We proposed that iKIRs enhancement of CD8 + T cell survival is a plausible mechanism that can explain this iKIR effect on HLA class I associations. This hypothesis stems from ours and others’ experimental studies on T cells, where iKIR ligation is associated with increased T cell survival either via a direct or indirect pathway (see “Direct pathways” and “Indirect pathways” sections) (Boelen et al. 2018; Ugolini et al. 2001). Although it is difficult to imagine how increased survival can enhance both protective (HLA-B*57) and detrimental (HLA-B*35Px) associations, using mathematical modelling we showed that if T cell lifespan is very short (low number of functional iKIRs), then the effect of protective, detrimental and average HLA class I alleles is indistinguishable; individuals have similar viral loads irrespective of their HLA class I genotype. That is, if we stratified a cohort and looked just at people with a low number of functional iKIRs, then the viral load would be independent of HLA genotype and HLA disease associations would be weak or absent.
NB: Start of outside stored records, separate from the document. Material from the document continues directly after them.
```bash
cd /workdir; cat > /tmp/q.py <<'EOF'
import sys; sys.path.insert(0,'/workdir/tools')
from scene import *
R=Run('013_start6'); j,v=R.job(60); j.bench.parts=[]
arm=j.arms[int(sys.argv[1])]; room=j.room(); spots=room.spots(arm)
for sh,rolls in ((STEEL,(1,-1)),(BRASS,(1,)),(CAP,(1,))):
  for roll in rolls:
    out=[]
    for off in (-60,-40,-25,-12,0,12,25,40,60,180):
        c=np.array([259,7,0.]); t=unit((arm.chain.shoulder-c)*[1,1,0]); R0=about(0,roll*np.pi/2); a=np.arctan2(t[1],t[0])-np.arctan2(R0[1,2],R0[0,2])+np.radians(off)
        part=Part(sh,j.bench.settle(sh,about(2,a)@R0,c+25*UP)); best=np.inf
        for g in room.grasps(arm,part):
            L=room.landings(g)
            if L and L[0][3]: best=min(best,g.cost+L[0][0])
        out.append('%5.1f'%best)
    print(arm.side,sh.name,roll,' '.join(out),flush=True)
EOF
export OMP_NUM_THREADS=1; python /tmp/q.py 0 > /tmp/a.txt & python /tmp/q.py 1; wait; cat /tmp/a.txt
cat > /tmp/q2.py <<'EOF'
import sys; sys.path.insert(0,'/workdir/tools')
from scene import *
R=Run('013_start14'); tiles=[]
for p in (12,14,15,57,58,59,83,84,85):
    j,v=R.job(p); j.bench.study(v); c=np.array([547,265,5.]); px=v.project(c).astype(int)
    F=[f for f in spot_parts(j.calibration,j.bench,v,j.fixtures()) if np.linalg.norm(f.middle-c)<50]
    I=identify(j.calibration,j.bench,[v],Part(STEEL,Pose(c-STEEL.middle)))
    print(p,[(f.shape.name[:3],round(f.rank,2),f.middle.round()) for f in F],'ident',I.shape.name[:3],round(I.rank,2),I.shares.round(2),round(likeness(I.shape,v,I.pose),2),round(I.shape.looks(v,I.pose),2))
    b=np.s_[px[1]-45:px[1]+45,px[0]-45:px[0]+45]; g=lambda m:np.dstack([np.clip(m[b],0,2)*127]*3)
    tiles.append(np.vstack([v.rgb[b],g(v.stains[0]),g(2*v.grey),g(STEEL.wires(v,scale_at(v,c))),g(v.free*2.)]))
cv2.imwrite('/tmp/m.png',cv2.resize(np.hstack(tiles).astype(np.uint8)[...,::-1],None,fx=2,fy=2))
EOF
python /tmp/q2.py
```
However, if T cell lifespan increases i.e. in individuals carrying a high number of iKIRs, the quality of the T cell response now becomes much more important and significant differences in viral load emerge between carriers of protective, detrimental and average HLA alleles. In an immunogenetic analysis, this is observed as strong detrimental and protective HLA associations. That is the strength of both protective and detrimental associations would be higher in people with a high iKIR score than in people with a low iKIR score. Although the model does not prove the hypothesis, it does provide a plausible explanation for our seemingly contradictory immunogenetic results.

Although this immunogenetic analysis suggests that iKIRs have a clinically significant impact on T cell responses, it does not distinguish between the direct and the indirect pathways: both are consistent with the data. The only hint is given by the size of the clinical effect compared to the size of the KIR+ T cell population: it is perhaps difficult to imagine how the increase in survival of such a small population of KIR+ T cells can underlie such profound clinical effects, and for this reason, the data are arguably more aligned with the indirect pathway.

Conclusions

Functional iKIR genes enhance HLA class I disease associations in three different chronic viral infections. In contrast to many reported iKIR-disease associations, these observations applied to all iKIR genes and to all the three viral infections studied. This suggests the existence of a clinically significant checkpoint regulator of T cell responses. Our hypothesis is that the iKIR-HLA receptor-ligand system enhances T cell survival. Enhanced T cell lifespan might be desirable in the context of chronic antigen stimulation to avoid exhaustion and cell death but increased T cell survival might also promote autoreactive T cell responses and worsen autoimmunity. Although some T cells express KIRs, and this may directly affect the T cell’s lifespan (Fig. 1A) perhaps a more plausible explanation is modulation by another KIR expressing immune effector (most likely NK cells but also potentially another T cell subpopulation, Fig. 1B). A number of regulatory mechanisms by which innate cytotoxic effectors affect adaptive responses have been described though the role of iKIRs in these interactions has generally not been investigated. The combination of both mathematical models and experimental data will help to investigate the underlying mechanisms behind our immunogenetic findings.